Happy first days for the 2016-2017 school year! We hope classes are off to a good start and you're enjoying the chance to reconnect and meet new classmates and colleagues after summer.

Here at AC4, we have many exciting things to look forward to this fall, including several exciting events lined up. Please read more about them below, including the first Perspectives on Peace event with a film screening and panel discussion happening at the end of this month. More to come soon, including the weekly conflict events mailings and news about an upcoming Sustainable Peace Project Forum happening in October as well as the next Perspectives on Peace event.

We look forward to seeing many of you throughout this semester that is already brimming with opportunities for dialogue and learning.

Join us on Sept 26th!


On September 26th, we are co-hosting Perspectives on Peace 2016: Education & Empowerment in the Syrian Refugee Crisis. Come join us at AC4, along with students, friends and colleagues from around campus, including the Morton Deutsch International Center on Cooperation and Conflict Resolution, the Masters Program in Negotiation and Conflict Resolution, and the Peace Education Network, a student group at Teachers College. This event is open to the public and will kick off with a networking session that will in the student lounge (AKA Everett Lounge) in the Main Building of Teachers College at Columbia University.
 

Panelists include:
  • Aline Sara, Founder and CEO of NaTakallam
  • Nada Elatter, Director of Global Social Impact and Philanthropy at Sesame Street
  • Laura Doggett, Community Artist and Producer & Editor of Another Kind of Girl
  • Bruce Usher, Professor of Practice and The Elizabeth B. Strickler '86 and Mark T. Gallogly '86 Faculty Director of the Tamer Center for Social Enterprise at Columbia Business School
Questions? Interesting in hosting a table during the networking session? 
Click here to learn more.

Interview with Cody Pope, AC4 Fellow 2011


Cody Pope, one the 2011 AC4 Graduate Fellows, works on political risk, policy analysis and sustainable development in sub-Saharan Africa. He completed his Masters in International Security Policy and Conflict Resolution at Columbia’s School of International and Public Affairs. As an AC4 fellow, he focused on foreign investment in the Democratic Republic of Congo, particularly in the mining regions in the east and south-east, and today continues to focus on the nexus of development, conflict and conservation.

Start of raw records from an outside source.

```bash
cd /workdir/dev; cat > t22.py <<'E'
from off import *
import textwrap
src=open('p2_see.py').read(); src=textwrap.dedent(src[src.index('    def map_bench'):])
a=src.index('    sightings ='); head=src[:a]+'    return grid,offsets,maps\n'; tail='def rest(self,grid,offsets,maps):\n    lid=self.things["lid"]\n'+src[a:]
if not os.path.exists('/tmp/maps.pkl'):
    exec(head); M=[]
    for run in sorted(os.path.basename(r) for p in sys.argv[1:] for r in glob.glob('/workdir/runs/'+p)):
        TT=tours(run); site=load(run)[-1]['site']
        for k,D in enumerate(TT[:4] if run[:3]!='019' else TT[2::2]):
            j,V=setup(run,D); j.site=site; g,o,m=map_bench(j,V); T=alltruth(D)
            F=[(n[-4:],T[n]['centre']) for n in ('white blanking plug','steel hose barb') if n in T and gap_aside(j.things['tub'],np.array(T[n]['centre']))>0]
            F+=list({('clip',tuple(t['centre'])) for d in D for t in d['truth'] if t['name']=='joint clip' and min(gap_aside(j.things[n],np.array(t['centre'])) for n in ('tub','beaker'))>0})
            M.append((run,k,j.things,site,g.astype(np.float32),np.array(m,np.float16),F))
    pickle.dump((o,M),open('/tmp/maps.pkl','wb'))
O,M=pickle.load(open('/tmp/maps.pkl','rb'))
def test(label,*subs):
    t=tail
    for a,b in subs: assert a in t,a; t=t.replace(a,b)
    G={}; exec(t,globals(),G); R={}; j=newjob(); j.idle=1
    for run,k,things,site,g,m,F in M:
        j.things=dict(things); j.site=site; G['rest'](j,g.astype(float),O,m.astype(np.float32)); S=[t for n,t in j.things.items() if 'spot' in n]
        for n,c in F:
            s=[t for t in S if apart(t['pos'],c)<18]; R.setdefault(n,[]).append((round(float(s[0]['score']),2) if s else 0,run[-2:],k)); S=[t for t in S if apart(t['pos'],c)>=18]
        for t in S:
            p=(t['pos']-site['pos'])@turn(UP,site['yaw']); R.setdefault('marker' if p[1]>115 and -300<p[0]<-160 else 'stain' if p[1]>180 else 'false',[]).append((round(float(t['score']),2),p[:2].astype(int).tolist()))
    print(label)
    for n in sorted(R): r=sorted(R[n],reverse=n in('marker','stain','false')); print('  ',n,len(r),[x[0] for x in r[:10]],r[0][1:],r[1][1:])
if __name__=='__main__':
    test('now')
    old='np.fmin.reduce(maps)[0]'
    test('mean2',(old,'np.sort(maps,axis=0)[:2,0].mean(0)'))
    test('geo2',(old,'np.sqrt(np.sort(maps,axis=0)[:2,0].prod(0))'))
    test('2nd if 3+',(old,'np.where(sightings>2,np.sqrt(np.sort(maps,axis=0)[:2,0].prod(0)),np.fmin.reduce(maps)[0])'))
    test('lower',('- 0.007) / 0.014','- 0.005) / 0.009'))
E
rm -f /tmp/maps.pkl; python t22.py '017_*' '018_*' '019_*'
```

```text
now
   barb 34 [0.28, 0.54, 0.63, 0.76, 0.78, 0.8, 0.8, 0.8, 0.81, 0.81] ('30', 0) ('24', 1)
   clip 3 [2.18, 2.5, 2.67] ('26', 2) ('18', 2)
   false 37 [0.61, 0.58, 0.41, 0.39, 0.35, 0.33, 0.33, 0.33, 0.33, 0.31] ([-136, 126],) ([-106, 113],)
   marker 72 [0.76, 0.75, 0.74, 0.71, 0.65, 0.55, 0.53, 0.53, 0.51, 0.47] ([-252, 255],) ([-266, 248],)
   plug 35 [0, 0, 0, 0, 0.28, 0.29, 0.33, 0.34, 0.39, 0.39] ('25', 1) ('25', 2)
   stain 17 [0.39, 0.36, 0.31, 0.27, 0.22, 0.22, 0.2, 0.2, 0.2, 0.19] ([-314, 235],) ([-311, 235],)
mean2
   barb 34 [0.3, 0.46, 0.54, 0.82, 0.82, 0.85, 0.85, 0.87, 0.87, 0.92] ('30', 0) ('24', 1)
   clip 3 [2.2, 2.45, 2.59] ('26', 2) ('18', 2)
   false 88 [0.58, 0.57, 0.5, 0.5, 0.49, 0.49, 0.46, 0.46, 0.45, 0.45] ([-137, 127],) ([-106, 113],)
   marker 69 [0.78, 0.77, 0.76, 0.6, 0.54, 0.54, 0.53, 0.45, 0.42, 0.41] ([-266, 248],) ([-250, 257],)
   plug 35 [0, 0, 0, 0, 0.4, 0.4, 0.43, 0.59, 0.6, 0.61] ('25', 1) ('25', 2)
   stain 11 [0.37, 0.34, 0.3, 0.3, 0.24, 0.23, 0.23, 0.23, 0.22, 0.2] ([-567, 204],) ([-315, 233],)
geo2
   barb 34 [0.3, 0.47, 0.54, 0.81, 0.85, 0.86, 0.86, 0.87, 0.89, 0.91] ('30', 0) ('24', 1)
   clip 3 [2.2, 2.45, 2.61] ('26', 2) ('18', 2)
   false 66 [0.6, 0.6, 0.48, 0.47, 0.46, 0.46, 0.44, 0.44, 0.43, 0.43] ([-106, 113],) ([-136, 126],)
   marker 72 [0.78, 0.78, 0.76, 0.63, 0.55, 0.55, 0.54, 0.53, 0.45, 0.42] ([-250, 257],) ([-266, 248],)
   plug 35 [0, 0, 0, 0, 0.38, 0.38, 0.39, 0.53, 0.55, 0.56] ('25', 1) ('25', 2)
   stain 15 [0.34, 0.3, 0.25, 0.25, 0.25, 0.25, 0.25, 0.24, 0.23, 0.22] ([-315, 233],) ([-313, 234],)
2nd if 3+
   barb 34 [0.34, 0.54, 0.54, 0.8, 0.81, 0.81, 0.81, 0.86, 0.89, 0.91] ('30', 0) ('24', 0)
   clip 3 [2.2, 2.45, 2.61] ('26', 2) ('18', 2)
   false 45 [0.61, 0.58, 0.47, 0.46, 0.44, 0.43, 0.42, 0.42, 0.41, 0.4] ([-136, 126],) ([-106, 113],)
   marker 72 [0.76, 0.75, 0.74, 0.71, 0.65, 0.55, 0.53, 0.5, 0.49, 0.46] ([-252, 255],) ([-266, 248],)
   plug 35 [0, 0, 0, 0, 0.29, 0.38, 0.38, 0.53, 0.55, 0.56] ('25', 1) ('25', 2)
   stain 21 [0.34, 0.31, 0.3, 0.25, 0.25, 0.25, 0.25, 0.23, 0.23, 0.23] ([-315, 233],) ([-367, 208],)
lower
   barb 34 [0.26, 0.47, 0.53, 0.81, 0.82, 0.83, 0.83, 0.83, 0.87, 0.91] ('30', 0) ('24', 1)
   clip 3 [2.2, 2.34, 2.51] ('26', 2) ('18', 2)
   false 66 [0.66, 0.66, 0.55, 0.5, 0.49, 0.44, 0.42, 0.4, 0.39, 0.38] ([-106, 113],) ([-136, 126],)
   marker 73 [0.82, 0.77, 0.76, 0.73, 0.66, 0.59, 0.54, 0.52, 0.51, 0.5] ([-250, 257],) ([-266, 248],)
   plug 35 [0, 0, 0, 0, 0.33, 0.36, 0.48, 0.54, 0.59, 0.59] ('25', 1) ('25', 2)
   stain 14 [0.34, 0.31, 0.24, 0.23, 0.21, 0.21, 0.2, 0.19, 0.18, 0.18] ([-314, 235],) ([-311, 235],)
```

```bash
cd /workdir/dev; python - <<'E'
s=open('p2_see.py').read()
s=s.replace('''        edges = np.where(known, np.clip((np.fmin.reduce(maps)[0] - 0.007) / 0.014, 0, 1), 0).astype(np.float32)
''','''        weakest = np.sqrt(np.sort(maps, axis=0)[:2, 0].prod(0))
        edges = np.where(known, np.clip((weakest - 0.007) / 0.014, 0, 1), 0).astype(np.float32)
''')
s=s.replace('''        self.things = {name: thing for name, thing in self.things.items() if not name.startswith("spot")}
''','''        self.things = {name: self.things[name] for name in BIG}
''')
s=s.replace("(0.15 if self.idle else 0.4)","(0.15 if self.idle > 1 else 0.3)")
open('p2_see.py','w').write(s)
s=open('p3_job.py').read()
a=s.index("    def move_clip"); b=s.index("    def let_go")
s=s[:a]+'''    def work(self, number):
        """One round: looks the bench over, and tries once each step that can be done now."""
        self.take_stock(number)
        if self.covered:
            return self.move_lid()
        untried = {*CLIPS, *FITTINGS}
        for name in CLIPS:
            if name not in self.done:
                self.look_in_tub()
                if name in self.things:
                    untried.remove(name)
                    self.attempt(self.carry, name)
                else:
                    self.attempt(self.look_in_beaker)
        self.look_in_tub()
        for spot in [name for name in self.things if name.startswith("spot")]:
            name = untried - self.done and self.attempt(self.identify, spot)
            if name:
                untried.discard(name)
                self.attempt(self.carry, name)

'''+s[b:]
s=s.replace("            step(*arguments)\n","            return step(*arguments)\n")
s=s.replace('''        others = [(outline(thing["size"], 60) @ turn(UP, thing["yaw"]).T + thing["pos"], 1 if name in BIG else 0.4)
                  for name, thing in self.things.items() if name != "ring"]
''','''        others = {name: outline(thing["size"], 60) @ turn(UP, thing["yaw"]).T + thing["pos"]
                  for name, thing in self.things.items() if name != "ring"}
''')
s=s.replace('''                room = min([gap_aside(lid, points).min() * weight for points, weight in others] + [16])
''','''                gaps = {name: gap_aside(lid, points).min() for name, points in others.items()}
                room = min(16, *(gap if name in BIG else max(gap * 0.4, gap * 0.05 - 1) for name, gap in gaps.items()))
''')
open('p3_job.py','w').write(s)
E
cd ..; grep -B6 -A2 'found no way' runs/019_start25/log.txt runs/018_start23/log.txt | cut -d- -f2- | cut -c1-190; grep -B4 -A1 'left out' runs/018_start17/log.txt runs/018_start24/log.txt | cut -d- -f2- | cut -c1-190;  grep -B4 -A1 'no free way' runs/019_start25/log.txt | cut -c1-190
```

The Origins of My Interest in AC4
In my first post-undergraduate life, I was originally and briefly a mountain gorilla researcher. I worked with mountain gorillas in southwest Uganda near to the Democratic Republic of the Congo’s border (DRC) in the Bwindi Impenetrable Forest. This is the story I always tell, and that I actually told to get into Columbia, about how I became interested in conflict and conflict resolution. When I was there in 2007, several mountain gorillas were killed, culminating with a
massacre of four animals in July. In total, seven animals were killed in Virunga National Park in about two months; the park straddles the boards of Uganda, DRC, and Rwanda.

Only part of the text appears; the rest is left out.